Antiquities
by Cynthia Ozick (2021)
Knopf (2021)
192 pp

When I saw that Cynthia Ozick was publishing a new book in 2021, I was so excited. For me, this is one of the publishing events of the year. Ozick has never published in great volume, but the last book we got from her was 2010’s Foreign Bodies (which I reviewed here). I didn’t expect to see anything else; Ozick turns 93 this Saturday, April 17, after all. I’m so glad that we now have Antiquities!

This is a relatively quick read, but it packs a lot into its pages. The year is 1949, and the elderly Lloyd Wilkinson Petrie, a retired lawyer, has moved himself, his Remington typewriter, and some artifacts, to live his retirement out at Temple Academy for Boys, the school he attended as a youth.

This is a perk he obtains because he serves as a Trustee. Indeed, the seven living Trustees all live there. Coming together late in life, they have taken on a new project: to write some stories from their time at the school to form, in the end, a positive history of the great institution. Temple Academy, you see, is rather prestigious (to these gentlemen); it was named after the Temple family, cousins to Henry James.

Our agreed intent, then, is to produce an album of remembrance, a collection of small memoirs meant to stand out from the welter of the past — seven chapters of, if I may borrow an old catchphrase, emotion recollected in tranquility. When completed, it is to be placed in the Academy vault at J. P. Morgan & Co., together with the History and other mementos already deposited therein, including the invaluable portrait of Henry James that once adorned the chapel.

Ha! That’s quite the school, then, with James hanging in the chapel! But as we go further, it is harder to fully accept Petrie’s insistence that the Academy was particularly special, other than as a part of his own past. No students have walked its halls in 34 years, since 1915. In 1949 it has become a final residence for the men who were once students and who are now in charge of of the ruins around them. These living quarters are granted to the Trustees in perpetuity, but it seems unlikely the Grantors feel “perpetuity” will be too long. Petrie and his colleagues have nearly spent their time in life, and we definitely get the sense that this attempt to document a history of the school is a pitiful — if understandable — attempt to assert their lives were worth living.

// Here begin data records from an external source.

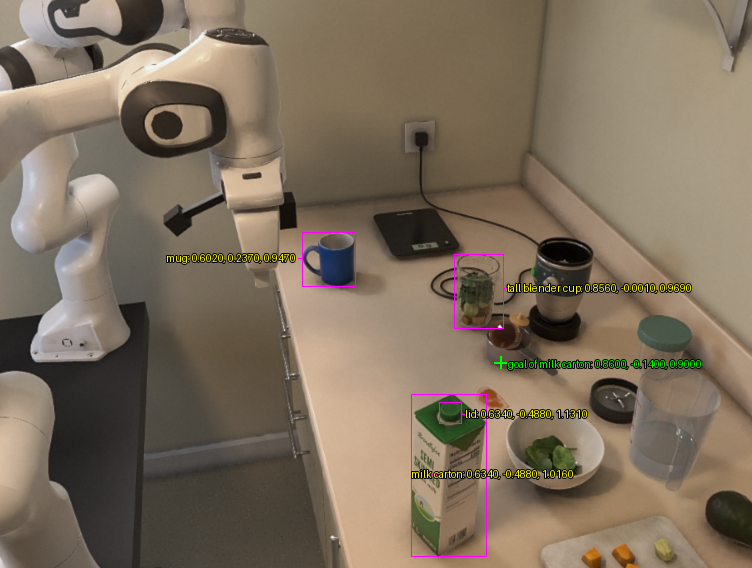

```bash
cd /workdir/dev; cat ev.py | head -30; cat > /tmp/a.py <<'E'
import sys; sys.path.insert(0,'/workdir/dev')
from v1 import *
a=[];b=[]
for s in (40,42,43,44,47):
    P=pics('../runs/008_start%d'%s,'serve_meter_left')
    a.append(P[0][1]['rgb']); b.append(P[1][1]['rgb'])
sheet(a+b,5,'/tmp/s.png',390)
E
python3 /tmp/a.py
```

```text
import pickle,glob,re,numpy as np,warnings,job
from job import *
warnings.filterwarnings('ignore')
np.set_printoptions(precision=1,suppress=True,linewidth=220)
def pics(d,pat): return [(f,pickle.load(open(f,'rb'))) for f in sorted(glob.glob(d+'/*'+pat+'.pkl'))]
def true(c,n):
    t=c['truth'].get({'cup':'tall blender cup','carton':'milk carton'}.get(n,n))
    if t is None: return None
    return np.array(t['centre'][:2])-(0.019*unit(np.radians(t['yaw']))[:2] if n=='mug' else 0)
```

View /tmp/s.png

Petrie is not the most faithful memoirist. His attempts to sit and write this great project result in the very book we are reading, which is a kind of journal, with each entry dated — from April 30, 1949 to May 30, 1950. There are many tangents that pop up in Petrie’s ongoing attempts to document his history of the school.

Of his present concerns, we learn that Petrie is a widower who has even lost the woman who became his great “friend” late in life; he is estranged from his son; and he doesn’t really have the greatest relationship with the other Trustees.

Of his shadowy past, two themes continue to invade the pages. First is one he does not even know much about. His father disappeared, abandoning his mother, in 1880, before Petrie was born. While his father returned, his disappearance is something his family never spoke of, but Petrie has clearly wondered about it all of his life. This is particularly notable since his father disappeared, it turns out, in order to go on an adventure with a distant cousin — a famous explorer — in Egypt, while his mother was sick. He brought back a few antiquities that Petrie still possesses in his makeshift retirement home. Second, while in school Petrie had an unlikely friendship and infatuation with a boy who claimed to be from Egypt, the young Ben-Zion Elefantin: “That my friendship with him, unlikely as it was, would taint me, I knew. Willy-nilly, I must in earnest soon begin.”

All of these issues intertwine and spark as Petrie tries to understand something:

As I move on with my chronicle, I more and more feel an irrepressible ache of yearning, I know not for what.

I loved it. Ozick has not lost a step.